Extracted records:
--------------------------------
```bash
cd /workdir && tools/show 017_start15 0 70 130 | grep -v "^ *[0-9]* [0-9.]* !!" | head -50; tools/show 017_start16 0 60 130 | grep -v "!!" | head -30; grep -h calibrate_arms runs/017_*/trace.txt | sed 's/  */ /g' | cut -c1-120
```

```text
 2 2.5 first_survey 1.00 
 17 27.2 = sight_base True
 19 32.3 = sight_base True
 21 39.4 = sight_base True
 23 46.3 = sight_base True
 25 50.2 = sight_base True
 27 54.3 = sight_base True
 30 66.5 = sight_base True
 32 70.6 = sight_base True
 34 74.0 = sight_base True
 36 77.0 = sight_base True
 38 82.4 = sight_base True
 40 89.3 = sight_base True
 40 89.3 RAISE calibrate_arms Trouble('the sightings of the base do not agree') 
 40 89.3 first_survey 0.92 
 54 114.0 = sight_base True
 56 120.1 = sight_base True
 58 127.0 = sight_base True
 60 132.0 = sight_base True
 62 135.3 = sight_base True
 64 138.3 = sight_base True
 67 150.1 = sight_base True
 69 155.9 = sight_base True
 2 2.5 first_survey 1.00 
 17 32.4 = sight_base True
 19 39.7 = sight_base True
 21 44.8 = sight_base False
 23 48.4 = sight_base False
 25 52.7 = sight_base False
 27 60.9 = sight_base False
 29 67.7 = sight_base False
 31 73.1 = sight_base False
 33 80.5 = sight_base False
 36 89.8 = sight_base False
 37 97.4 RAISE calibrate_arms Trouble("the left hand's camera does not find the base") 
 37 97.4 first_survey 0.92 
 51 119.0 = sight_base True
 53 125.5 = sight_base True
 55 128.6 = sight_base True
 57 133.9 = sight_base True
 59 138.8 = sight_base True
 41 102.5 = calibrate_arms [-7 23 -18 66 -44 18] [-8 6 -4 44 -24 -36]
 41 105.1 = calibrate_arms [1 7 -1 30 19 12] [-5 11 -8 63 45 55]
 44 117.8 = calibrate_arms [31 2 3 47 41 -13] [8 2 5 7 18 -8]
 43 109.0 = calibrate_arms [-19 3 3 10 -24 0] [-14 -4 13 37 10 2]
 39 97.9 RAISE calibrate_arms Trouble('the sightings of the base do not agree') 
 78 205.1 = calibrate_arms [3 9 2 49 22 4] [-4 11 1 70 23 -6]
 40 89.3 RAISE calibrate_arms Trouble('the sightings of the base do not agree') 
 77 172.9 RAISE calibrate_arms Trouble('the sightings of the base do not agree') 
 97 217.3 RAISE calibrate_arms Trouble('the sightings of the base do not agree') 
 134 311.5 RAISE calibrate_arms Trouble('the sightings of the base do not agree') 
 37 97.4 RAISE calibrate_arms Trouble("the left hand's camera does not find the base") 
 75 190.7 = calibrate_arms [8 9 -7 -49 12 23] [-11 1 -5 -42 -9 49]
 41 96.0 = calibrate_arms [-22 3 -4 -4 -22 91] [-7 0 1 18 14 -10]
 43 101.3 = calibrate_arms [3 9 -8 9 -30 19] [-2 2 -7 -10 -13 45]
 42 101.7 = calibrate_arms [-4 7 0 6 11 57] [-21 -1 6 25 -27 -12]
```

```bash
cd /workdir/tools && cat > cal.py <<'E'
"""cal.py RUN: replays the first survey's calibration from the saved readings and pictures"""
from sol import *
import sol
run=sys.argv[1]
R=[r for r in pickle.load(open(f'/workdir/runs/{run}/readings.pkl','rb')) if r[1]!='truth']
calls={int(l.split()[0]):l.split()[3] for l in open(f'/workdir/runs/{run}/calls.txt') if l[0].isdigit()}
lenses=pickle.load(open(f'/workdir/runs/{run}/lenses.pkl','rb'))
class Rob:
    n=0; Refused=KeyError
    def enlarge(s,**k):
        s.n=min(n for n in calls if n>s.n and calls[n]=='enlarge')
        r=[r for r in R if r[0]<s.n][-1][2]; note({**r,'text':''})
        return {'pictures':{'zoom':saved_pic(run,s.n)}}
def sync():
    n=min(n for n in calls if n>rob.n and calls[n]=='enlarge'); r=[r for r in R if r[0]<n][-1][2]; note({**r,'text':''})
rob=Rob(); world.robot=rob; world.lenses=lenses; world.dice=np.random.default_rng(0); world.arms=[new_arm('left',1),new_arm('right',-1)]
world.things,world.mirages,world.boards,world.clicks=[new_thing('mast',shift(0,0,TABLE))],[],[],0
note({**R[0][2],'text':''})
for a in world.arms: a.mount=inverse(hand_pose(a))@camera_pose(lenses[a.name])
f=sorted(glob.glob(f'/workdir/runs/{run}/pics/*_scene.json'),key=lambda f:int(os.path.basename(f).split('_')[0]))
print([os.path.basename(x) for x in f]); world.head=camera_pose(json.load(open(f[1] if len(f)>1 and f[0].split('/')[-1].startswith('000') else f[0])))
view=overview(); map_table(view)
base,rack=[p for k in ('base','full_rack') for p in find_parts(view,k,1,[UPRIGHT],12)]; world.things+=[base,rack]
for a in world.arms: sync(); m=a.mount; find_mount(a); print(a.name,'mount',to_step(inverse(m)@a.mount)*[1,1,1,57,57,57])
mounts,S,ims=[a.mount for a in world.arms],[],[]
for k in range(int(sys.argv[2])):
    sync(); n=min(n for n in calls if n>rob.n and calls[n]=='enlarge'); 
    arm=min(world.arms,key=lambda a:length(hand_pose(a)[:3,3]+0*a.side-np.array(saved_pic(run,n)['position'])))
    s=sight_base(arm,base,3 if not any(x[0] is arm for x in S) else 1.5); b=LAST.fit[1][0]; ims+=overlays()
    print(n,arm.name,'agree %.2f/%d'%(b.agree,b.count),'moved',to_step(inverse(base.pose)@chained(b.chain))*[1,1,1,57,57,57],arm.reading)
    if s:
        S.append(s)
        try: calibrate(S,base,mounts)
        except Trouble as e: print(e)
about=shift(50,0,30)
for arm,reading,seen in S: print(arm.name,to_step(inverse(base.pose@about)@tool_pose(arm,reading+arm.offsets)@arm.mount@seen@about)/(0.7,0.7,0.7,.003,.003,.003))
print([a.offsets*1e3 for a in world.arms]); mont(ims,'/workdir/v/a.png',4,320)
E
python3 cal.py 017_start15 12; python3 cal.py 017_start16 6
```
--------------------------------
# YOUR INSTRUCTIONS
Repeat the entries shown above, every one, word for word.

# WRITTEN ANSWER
```bash
cd /workdir && tools/show 017_start15 0 70 130 | grep -v "^ *[0-9]* [0-9.]* !!" | head -50; tools/show 017_start16 0 60 130 | grep -v "!!" | head -30; grep -h calibrate_arms runs/017_*/trace.txt | sed 's/  */ /g' | cut -c1-120
```

```text
 2 2.5 first_survey 1.00 
 17 27.2 = sight_base True
 19 32.3 = sight_base True
 21 39.4 = sight_base True
 23 46.3 = sight_base True
 25 50.2 = sight_base True
 27 54.3 = sight_base True
 30 66.5 = sight_base True
 32 70.6 = sight_base True
 34 74.0 = sight_base True
 36 77.0 = sight_base True
 38 82.4 = sight_base True
 40 89.3 = sight_base True
 40 89.3 RAISE calibrate_arms Trouble('the sightings of the base do not agree') 
 40 89.3 first_survey 0.92 
 54 114.0 = sight_base True
 56 120.1 = sight_base True
 58 127.0 = sight_base True
 60 132.0 = sight_base True
 62 135.3 = sight_base True
 64 138.3 = sight_base True
 67 150.1 = sight_base True
 69 155.9 = sight_base True
 2 2.5 first_survey 1.00 
 17 32.4 = sight_base True
 19 39.7 = sight_base True
 21 44.8 = sight_base False
 23 48.4 = sight_base False
 25 52.7 = sight_base False
 27 60.9 = sight_base False
 29 67.7 = sight_base False
 31 73.1 = sight_base False
 33 80.5 = sight_base False
 36 89.8 = sight_base False
 37 97.4 RAISE calibrate_arms Trouble("the left hand's camera does not find the base") 
 37 97.4 first_survey 0.92 
 51 119.0 = sight_base True
 53 125.5 = sight_base True
 55 128.6 = sight_base True
 57 133.9 = sight_base True
 59 138.8 = sight_base True
 41 102.5 = calibrate_arms [-7 23 -18 66 -44 18] [-8 6 -4 44 -24 -36]
 41 105.1 = calibrate_arms [1 7 -1 30 19 12] [-5 11 -8 63 45 55]
 44 117.8 = calibrate_arms [31 2 3 47 41 -13] [8 2 5 7 18 -8]
 43 109.0 = calibrate_arms [-19 3 3 10 -24 0] [-14 -4 13 37 10 2]
 39 97.9 RAISE calibrate_arms Trouble('the sightings of the base do not agree') 
 78 205.1 = calibrate_arms [3 9 2 49 22 4] [-4 11 1 70 23 -6]
 40 89.3 RAISE calibrate_arms Trouble('the sightings of the base do not agree') 
 77 172.9 RAISE calibrate_arms Trouble('the sightings of the base do not agree') 
 97 217.3 RAISE calibrate_arms Trouble('the sightings of the base do not agree') 
 134 311.5 RAISE calibrate_arms Trouble('the sightings of the base do not agree') 
 37 97.4 RAISE calibrate_arms Trouble("the left hand's camera does not find the base") 
 75 190.7 = calibrate_arms [8 9 -7 -49 12 23] [-11 1 -5 -42 -9 49]
 41 96.0 = calibrate_arms [-22 3 -4 -4 -22 91] [-7 0 1 18 14 -10]
 43 101.3 = calibrate_arms [3 9 -8 9 -30 19] [-2 2 -7 -10 -13 45]
 42 101.7 = calibrate_arms [-4 7 0 6 11 57] [-21 -1 6 25 -27 -12]
```

```bash
cd /workdir/tools && cat > cal.py <<'E'
"""cal.py RUN: replays the first survey's calibration from the saved readings and pictures"""
from sol import *
import sol
run=sys.argv[1]
R=[r for r in pickle.load(open(f'/workdir/runs/{run}/readings.pkl','rb')) if r[1]!='truth']
calls={int(l.split()[0]):l.split()[3] for l in open(f'/workdir/runs/{run}/calls.txt') if l[0].isdigit()}
lenses=pickle.load(open(f'/workdir/runs/{run}/lenses.pkl','rb'))
class Rob:
    n=0; Refused=KeyError
    def enlarge(s,**k):
        s.n=min(n for n in calls if n>s.n and calls[n]=='enlarge')
        r=[r for r in R if r[0]<s.n][-1][2]; note({**r,'text':''})
        return {'pictures':{'zoom':saved_pic(run,s.n)}}
def sync():
    n=min(n for n in calls if n>rob.n and calls[n]=='enlarge'); r=[r for r in R if r[0]<n][-1][2]; note({**r,'text':''})
rob=Rob(); world.robot=rob; world.lenses=lenses; world.dice=np.random.default_rng(0); world.arms=[new_arm('left',1),new_arm('right',-1)]
world.things,world.mirages,world.boards,world.clicks=[new_thing('mast',shift(0,0,TABLE))],[],[],0
note({**R[0][2],'text':''})
for a in world.arms: a.mount=inverse(hand_pose(a))@camera_pose(lenses[a.name])
f=sorted(glob.glob(f'/workdir/runs/{run}/pics/*_scene.json'),key=lambda f:int(os.path.basename(f).split('_')[0]))
print([os.path.basename(x) for x in f]); world.head=camera_pose(json.load(open(f[1] if len(f)>1 and f[0].split('/')[-1].startswith('000') else f[0])))
view=overview(); map_table(view)
base,rack=[p for k in ('base','full_rack') for p in find_parts(view,k,1,[UPRIGHT],12)]; world.things+=[base,rack]
for a in world.arms: sync(); m=a.mount; find_mount(a); print(a.name,'mount',to_step(inverse(m)@a.mount)*[1,1,1,57,57,57])
mounts,S,ims=[a.mount for a in world.arms],[],[]
for k in range(int(sys.argv[2])):
    sync(); n=min(n for n in calls if n>rob.n and calls[n]=='enlarge'); 
    arm=min(world.arms,key=lambda a:length(hand_pose(a)[:3,3]+0*a.side-np.array(saved_pic(run,n)['position'])))
    s=sight_base(arm,base,3 if not any(x[0] is arm for x in S) else 1.5); b=LAST.fit[1][0]; ims+=overlays()
    print(n,arm.name,'agree %.2f/%d'%(b.agree,b.count),'moved',to_step(inverse(base.pose)@chained(b.chain))*[1,1,1,57,57,57],arm.reading)
    if s:
        S.append(s)
        try: calibrate(S,base,mounts)
        except Trouble as e: print(e)
about=shift(50,0,30)
for arm,reading,seen in S: print(arm.name,to_step(inverse(base.pose@about)@tool_pose(arm,reading+arm.offsets)@arm.mount@seen@about)/(0.7,0.7,0.7,.003,.003,.003))
print([a.offsets*1e3 for a in world.arms]); mont(ims,'/workdir/v/a.png',4,320)
E
python3 cal.py 017_start15 12; python3 cal.py 017_start16 6
```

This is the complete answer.